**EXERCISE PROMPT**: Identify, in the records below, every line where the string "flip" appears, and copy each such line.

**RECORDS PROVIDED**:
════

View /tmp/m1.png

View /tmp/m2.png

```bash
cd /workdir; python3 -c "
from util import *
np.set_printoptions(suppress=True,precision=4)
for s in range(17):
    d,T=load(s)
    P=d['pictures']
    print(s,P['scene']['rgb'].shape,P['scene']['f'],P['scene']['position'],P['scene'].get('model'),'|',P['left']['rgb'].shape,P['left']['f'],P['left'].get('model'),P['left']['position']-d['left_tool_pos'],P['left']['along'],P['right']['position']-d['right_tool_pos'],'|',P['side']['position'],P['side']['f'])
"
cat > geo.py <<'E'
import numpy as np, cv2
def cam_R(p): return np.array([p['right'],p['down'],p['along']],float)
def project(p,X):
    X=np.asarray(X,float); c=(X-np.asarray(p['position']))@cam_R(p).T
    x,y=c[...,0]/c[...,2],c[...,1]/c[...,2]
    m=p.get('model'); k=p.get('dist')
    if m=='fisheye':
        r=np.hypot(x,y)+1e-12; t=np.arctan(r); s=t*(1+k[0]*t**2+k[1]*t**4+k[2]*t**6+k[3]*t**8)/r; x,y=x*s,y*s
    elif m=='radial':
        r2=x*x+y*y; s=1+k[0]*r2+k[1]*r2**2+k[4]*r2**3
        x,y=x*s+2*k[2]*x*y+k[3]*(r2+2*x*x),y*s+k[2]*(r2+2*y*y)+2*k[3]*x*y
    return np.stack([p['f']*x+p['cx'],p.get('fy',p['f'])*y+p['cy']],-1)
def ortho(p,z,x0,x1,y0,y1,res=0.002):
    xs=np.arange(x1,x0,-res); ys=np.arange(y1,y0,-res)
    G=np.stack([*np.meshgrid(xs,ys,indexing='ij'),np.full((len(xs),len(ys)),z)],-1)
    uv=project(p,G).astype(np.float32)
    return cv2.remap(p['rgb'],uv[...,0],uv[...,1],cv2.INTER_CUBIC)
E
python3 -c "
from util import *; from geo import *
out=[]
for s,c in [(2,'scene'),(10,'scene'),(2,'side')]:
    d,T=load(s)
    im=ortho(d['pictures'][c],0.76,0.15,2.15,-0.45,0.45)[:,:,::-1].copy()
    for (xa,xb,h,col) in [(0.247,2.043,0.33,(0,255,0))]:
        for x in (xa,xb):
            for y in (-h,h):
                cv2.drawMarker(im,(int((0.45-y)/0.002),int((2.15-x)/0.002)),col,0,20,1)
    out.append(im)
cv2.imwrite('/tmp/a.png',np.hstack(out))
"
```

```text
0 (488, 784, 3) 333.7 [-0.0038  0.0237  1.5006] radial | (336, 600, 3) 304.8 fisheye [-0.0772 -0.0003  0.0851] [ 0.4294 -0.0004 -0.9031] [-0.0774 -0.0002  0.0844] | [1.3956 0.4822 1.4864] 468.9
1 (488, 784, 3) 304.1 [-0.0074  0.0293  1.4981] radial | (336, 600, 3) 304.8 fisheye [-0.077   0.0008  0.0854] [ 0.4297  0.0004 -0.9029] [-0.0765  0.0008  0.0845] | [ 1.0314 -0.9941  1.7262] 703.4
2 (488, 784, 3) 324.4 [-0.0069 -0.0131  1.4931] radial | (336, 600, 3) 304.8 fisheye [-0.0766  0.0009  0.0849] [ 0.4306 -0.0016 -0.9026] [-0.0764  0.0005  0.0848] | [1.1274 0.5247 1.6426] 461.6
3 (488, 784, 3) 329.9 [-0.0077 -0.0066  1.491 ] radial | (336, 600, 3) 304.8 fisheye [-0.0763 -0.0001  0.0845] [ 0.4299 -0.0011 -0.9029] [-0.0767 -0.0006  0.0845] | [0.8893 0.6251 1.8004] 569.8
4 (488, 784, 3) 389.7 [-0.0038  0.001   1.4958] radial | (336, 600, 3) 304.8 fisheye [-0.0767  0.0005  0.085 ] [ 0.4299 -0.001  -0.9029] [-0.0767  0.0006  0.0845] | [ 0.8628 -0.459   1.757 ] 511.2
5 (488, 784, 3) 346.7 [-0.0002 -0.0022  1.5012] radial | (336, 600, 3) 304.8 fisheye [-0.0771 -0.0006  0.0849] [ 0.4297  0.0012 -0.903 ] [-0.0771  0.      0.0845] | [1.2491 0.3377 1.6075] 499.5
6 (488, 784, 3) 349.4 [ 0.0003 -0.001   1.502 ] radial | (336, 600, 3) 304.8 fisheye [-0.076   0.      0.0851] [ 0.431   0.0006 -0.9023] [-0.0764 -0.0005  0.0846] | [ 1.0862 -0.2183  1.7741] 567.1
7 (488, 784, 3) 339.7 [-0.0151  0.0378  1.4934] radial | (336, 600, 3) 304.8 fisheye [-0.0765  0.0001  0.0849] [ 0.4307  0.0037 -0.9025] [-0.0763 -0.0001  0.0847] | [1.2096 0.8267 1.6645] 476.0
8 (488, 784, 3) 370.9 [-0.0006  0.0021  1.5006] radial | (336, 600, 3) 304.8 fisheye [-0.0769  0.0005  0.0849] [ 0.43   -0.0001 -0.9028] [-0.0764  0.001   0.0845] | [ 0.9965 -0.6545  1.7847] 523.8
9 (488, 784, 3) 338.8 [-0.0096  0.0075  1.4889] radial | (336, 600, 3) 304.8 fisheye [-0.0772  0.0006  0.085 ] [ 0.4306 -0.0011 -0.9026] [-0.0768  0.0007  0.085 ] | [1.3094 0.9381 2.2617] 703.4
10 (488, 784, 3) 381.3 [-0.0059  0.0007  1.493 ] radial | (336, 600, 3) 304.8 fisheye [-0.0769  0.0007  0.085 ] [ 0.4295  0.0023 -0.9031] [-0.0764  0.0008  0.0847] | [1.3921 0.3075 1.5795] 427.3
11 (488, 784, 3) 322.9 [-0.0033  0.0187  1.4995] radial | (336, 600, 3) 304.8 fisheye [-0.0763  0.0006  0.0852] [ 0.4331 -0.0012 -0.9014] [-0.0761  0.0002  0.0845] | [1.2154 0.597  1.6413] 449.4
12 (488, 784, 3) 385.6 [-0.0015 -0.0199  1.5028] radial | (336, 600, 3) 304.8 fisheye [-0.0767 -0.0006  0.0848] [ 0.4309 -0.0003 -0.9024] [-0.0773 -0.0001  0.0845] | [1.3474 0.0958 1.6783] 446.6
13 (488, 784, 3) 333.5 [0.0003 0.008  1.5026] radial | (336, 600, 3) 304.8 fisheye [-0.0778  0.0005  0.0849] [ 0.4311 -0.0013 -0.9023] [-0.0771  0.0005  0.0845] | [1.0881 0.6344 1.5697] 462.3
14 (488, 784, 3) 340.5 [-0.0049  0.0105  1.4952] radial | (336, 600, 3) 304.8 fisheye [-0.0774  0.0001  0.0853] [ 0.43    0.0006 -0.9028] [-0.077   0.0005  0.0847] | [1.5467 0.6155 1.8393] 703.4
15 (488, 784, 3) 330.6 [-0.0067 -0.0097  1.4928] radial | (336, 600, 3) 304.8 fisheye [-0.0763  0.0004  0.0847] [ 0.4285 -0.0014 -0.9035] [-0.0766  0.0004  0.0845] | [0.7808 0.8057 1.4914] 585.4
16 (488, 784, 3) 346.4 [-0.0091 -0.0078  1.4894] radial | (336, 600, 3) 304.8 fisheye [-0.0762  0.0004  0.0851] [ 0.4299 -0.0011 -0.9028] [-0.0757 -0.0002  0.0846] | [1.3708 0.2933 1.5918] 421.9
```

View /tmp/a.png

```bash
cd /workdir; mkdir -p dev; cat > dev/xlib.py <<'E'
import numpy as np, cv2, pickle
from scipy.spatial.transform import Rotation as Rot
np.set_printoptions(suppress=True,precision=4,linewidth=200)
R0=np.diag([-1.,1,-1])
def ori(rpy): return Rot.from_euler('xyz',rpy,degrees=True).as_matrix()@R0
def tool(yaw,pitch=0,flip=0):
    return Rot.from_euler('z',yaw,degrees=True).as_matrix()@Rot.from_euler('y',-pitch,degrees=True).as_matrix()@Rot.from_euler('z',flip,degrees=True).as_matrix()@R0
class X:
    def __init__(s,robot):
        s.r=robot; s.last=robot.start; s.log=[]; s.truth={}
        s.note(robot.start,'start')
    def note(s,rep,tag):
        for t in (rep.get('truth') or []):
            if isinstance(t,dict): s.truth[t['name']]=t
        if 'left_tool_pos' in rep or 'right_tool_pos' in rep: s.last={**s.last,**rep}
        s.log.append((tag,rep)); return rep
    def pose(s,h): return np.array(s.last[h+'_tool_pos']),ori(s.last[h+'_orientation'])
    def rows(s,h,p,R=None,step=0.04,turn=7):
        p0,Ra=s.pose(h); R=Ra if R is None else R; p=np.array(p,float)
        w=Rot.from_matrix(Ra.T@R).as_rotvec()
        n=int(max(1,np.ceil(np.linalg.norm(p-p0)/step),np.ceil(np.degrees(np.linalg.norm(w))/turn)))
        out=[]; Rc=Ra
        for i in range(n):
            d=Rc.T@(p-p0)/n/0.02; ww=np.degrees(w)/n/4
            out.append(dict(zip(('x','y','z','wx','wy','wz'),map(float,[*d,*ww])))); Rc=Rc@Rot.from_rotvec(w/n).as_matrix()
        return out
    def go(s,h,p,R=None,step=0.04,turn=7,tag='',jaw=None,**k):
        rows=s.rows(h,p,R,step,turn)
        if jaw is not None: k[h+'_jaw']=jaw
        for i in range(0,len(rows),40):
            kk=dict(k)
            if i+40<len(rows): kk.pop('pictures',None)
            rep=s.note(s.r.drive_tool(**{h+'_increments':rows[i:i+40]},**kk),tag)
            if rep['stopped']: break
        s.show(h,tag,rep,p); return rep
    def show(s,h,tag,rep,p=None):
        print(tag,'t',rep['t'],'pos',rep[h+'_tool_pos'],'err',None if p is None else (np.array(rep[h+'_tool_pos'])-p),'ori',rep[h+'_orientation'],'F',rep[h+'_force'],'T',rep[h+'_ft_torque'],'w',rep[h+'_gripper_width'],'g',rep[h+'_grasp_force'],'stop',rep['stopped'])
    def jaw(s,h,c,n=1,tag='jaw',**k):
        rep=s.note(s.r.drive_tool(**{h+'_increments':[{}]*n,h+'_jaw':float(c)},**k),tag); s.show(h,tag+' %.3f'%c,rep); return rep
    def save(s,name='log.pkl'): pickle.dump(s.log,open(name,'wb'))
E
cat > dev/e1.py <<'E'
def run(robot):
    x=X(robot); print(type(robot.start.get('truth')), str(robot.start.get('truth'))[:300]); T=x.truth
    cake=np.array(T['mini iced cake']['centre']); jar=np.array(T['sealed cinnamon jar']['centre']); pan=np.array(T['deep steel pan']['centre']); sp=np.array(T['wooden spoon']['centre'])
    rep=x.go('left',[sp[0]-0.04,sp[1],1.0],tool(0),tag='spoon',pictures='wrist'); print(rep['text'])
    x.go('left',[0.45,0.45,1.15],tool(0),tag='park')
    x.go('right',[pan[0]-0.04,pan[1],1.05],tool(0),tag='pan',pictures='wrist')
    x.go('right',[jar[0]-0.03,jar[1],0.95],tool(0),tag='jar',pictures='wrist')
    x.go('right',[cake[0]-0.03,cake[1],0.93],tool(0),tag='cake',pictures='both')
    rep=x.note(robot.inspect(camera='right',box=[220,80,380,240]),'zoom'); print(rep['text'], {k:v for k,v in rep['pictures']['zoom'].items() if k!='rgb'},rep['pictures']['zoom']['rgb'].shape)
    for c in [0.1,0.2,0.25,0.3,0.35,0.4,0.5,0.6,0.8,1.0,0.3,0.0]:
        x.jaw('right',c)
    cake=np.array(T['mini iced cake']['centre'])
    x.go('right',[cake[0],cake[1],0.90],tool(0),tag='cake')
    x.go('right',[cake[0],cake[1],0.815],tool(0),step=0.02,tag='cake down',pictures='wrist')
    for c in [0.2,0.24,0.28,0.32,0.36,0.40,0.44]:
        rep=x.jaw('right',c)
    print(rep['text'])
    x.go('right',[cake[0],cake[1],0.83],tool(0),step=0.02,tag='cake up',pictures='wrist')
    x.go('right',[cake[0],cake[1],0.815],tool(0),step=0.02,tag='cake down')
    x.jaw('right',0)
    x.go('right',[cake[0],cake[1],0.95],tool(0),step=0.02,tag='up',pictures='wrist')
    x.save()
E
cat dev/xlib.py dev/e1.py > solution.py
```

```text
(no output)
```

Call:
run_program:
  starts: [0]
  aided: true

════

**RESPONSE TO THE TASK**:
def tool(yaw,pitch=0,flip=0):
    return Rot.from_euler('z',yaw,degrees=True).as_matrix()@Rot.from_euler('y',-pitch,degrees=True).as_matrix()@Rot.from_euler('z',flip,degrees=True).as_matrix()@R0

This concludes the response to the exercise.